A fin de cuentas es tu libro favorito, aunque por supuesto no se puede afirmar que te gustará el ser que ella ha de traer a este mundo. Su padre me habría traído hace mucho tiempo a ese viejo amigo si tú no le hubieras ayudado a escapar, pero su hija se encargará ahora de esa tarea. ¿Te imaginas a qué amigo me refiero?
Dedo Polvoriento apoyó contra la red su mejilla surcada por las cicatrices.
—Oh, sí. Es inolvidable para mí —dijo en voz tan baja que Meggie a duras penas logró entenderle.

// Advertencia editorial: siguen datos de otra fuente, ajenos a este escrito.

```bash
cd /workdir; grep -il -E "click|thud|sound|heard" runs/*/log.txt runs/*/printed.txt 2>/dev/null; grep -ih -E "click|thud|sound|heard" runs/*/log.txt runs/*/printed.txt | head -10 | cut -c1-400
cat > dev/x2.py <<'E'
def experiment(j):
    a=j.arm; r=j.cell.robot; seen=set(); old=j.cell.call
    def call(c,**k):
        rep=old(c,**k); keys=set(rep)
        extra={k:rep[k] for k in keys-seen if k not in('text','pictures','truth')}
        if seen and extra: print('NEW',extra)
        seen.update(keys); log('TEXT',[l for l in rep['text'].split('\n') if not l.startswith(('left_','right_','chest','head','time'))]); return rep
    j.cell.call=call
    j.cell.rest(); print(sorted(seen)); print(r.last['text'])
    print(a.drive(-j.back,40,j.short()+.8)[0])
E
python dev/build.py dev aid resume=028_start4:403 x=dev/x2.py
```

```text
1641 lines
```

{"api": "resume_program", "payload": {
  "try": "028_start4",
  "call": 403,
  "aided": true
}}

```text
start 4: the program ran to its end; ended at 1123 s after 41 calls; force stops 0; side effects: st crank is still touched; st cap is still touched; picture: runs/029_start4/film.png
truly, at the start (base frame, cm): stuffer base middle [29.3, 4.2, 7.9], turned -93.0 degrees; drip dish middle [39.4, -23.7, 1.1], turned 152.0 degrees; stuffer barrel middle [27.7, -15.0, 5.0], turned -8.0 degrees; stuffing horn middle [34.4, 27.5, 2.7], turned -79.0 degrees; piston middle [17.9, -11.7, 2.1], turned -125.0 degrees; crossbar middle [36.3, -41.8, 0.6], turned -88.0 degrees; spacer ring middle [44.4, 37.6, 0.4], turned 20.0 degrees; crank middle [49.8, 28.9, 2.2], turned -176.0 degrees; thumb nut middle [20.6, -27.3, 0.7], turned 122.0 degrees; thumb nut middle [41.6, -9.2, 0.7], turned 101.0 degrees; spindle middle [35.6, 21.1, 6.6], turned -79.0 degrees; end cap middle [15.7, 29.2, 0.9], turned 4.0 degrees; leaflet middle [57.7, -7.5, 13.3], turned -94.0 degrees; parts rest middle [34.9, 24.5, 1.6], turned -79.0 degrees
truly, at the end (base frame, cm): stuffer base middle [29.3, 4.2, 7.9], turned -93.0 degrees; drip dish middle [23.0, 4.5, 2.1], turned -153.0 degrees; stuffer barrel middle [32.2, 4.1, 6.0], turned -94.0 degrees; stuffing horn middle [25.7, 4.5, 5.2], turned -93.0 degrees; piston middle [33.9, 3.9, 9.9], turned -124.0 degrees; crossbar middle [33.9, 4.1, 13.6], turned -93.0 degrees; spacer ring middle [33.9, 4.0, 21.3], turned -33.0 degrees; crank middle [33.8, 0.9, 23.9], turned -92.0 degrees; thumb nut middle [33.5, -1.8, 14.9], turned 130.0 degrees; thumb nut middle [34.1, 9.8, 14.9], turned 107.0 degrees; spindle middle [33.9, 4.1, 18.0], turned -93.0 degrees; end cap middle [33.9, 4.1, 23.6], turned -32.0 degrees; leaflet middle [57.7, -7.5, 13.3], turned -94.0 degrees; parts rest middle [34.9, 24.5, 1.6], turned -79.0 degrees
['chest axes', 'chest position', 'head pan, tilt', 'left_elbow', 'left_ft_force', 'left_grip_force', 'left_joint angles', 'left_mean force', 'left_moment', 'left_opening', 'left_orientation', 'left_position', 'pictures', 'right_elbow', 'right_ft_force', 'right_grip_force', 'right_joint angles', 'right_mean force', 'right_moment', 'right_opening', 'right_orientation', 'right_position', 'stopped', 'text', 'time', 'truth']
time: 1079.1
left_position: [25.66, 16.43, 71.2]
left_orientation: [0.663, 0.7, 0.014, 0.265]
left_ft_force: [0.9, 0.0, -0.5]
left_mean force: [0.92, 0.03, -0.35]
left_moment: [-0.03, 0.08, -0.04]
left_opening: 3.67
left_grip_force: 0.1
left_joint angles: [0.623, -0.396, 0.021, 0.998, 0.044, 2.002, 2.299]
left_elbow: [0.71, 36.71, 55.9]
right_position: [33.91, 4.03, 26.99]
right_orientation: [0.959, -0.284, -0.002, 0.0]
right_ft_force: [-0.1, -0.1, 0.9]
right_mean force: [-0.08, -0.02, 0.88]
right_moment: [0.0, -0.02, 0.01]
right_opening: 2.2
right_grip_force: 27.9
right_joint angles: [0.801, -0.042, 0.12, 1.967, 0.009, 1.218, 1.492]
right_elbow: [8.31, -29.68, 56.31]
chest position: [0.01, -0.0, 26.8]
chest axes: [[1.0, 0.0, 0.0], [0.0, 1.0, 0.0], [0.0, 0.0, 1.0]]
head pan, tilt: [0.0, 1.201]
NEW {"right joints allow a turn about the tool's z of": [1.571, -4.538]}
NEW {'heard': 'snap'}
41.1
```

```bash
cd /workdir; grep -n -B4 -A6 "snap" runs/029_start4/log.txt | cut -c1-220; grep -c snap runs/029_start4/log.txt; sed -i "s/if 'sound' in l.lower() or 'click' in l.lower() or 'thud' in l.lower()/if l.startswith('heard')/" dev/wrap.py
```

—¿Qué hacéis hablando del castigo del escupefuego? —la Urraca había vuelto a surgir de entre las columnas—. ¿Acaso os habéis olvidado de nuestra muda palomita Resa? Su traición ha sido por lo menos tan grave como la de él —y alzó una mirada rebosante de desprecio hacia la segunda red.
—¡Claro, claro, por supuesto! —La voz de Capricornio sonaba apesadumbrada—. Es un derroche, pero inevitable.
Meggie no pudo distinguir el rostro de la mujer que se bamboleaba en la segunda red detrás de Dedo Polvoriento. Sólo vio el pelo rubio oscuro, un vestido azul y unas manos delgadas que se aferraban a las cuerdas.